DIETRO LA DIVISA: UNA PERSONA. “Devo dire che diventare soccorritore è molto più che indossare la divisa arancione – sostiene Manuela Vadilonga – e qui non parlo in prima persona ma credo di dare voce a tutti i miei colleghi. Dietro questa uniforme c’e’ tanta formazione, notti insonni e un concentrato di emozioni  e sentimenti che una persona normale prova in un tempo più o meno lungo. Il soccorritore no, nella stessa giornata può provare gioia, rabbia, paura, tristezza e frustrazione nell’arco di 12 ore. Mi piacerebbe che si sapesse di cosa siamo capaci.  Per ogni angolo di Cagliari abbiamo aneddoti più o meno divertenti, tipo il mitico Gigi D’Alessio, chiamato cosi per la somiglianza fisica e perche’ canta le sue canzoni, piange una madre che sostiene essere morta ma  in realtà e ‘ viva e vegeta. Ogni volta ci chiedono: perché lo facciamo? La risposta non e’ semplice perchè le emozioni non si possono spiegare.

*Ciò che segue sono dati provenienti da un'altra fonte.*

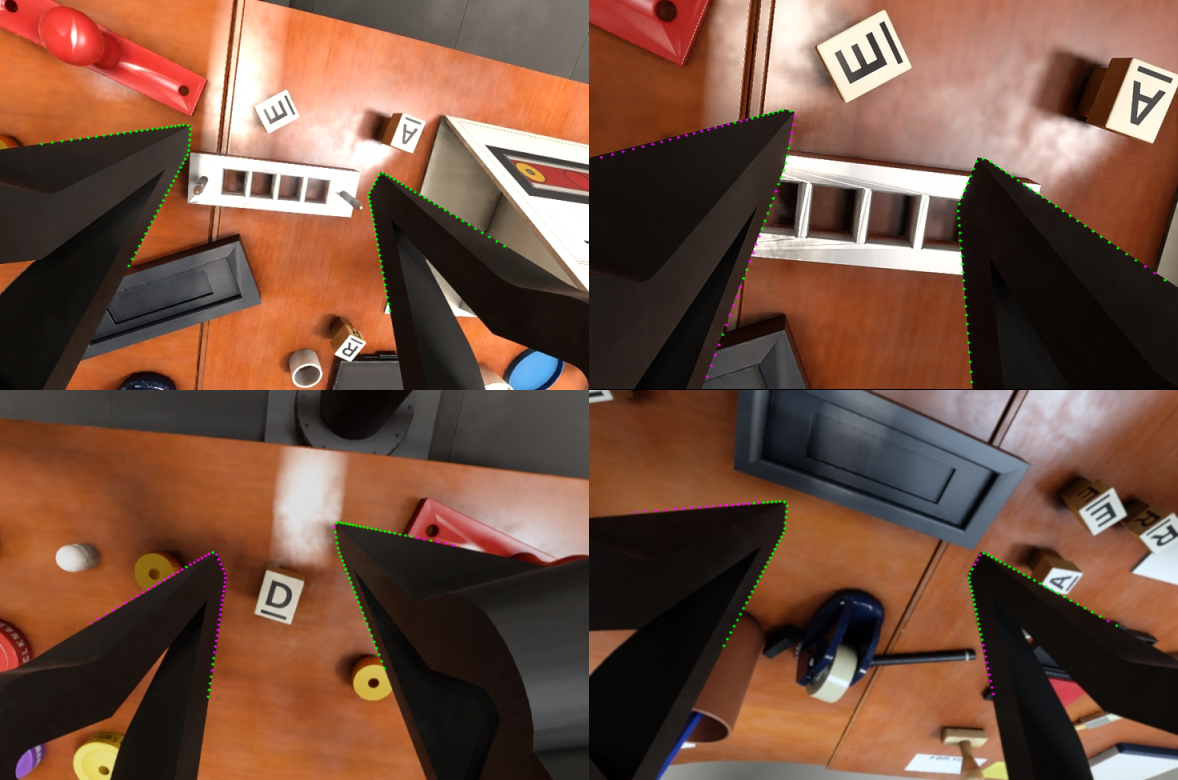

Si creano legami molto forti tra di noi, perchè si vivono insieme eventi alle volte anche terribili. Si entra in case dove magari si respira la quotidianità, la tv accesa, tavolo apparecchiato per una cena in famiglia e ti trovi li, cercando di fare il possibile per salvare quel papà, che durante la serata ha avuto un malore, le urla e gli sguardi pieni di paura e speranza che ti riserva la famiglia, non si possono descrivere. Abbracciarsi e piangere dopo essere intervenuti su un incidente stradale, dove magari hanno perso la vita ragazzi giovani, fatto pure quello. Poi quelle lacrime le devi ingoiare, perche ci sono altre ore di turno da affrontare, altre persone da aiutare. Poi si torna a casa, e queste cose te le ricordi prima di dormire. Ma il giorno dopo suona la sveglia ti rialzi e ti rimetti la corazza arancione. Perché è una corazza, un po’ fa da scudo e ti protegge. Il problema e’ che questa divisa si toglie la sera, ma fondamentalmente è come se fosse tatuata, tant’è vero che proprio qualche giorno fa, rientrando da un ristorante con Chiara della 52 (chiamata cosi perchè ogni volta fuori dal servizio le capitano eventi in cui è costretta a chiamare la centrale operativa e farsi mandare l’ambulanza) abbiamo soccorso un anziano signore che cadendo si è rotto il naso, nell’indifferenza generale di chi tirava dritto perché “Oh mio Dio, è pieno di sangue“. Dedicato a Chiara della 52, Garzi, Giammi, Grazia V, Fabrizio, Alessandro, Patrizia, Nicoletta, Omar e Saverio.